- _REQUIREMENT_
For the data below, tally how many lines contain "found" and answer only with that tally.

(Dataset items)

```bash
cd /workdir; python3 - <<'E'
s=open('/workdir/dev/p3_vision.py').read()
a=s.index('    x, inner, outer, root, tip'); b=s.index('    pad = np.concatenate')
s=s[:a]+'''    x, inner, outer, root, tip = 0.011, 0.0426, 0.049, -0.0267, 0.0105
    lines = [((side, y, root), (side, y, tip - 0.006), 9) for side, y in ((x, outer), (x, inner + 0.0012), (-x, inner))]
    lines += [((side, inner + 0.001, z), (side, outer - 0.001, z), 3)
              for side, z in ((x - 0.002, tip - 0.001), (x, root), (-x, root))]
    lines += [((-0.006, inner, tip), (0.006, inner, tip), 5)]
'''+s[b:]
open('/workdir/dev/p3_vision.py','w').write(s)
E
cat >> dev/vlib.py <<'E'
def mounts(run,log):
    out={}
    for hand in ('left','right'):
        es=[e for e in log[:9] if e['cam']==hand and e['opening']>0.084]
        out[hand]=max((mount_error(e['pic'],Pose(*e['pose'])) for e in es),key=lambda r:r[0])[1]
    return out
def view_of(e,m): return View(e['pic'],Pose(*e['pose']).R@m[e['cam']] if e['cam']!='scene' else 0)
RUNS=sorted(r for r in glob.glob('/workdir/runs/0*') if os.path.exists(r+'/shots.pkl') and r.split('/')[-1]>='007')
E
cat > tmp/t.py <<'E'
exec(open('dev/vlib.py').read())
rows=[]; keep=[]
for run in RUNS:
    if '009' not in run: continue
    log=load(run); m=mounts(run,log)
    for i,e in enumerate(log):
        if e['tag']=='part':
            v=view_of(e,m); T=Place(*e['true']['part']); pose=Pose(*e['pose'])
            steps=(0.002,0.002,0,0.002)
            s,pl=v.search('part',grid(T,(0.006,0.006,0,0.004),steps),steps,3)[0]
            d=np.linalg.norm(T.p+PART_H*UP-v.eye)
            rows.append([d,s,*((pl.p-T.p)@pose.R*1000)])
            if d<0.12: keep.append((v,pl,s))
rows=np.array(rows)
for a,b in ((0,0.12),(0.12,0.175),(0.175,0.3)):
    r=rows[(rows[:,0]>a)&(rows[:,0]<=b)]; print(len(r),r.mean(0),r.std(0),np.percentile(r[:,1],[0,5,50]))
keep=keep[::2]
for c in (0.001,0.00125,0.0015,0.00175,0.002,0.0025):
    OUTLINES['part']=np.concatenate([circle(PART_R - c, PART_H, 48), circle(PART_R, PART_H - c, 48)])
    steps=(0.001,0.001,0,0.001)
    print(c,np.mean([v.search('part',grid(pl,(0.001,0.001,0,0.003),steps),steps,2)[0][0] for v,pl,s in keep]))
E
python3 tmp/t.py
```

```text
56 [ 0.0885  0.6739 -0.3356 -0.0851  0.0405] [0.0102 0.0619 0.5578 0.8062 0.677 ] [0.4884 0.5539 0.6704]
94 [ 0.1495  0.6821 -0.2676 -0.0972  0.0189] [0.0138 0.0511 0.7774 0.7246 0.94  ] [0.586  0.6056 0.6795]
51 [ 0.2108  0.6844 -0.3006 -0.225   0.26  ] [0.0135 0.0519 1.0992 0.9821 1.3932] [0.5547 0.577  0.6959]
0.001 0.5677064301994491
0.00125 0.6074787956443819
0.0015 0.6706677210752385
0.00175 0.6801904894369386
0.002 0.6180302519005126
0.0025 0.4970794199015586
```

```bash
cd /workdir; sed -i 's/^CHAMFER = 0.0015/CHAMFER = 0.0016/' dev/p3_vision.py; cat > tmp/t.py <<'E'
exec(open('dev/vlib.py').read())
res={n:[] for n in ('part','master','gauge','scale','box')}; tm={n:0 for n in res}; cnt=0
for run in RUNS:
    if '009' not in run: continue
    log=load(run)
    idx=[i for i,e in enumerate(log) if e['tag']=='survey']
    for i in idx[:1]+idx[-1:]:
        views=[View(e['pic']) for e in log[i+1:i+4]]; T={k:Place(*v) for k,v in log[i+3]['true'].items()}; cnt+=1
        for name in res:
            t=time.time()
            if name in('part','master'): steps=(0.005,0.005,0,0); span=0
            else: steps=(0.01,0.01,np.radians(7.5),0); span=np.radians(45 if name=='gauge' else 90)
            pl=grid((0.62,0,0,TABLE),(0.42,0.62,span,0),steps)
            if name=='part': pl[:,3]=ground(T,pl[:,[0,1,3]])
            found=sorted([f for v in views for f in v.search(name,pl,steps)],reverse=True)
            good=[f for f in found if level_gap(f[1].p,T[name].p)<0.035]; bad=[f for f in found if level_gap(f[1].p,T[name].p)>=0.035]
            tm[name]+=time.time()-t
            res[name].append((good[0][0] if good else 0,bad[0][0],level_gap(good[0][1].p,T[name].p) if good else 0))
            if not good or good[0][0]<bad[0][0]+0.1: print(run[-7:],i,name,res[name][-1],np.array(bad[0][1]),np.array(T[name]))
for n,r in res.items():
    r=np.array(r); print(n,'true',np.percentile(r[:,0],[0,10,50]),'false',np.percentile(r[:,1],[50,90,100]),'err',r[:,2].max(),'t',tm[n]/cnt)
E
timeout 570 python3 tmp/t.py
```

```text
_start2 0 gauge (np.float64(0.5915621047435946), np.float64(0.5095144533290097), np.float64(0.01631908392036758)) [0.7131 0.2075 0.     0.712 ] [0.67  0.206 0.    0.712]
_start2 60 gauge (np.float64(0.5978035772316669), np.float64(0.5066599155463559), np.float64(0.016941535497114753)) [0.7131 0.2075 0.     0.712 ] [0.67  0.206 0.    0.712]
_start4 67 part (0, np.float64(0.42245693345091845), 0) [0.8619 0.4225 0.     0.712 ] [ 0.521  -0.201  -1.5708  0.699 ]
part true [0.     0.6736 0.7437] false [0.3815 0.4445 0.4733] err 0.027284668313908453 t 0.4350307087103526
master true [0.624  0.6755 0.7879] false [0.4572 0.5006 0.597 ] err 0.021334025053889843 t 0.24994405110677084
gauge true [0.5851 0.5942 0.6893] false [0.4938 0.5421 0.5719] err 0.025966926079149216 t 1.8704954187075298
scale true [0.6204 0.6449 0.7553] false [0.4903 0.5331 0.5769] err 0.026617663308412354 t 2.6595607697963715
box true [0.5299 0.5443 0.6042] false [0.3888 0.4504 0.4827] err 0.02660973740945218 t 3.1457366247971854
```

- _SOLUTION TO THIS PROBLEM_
2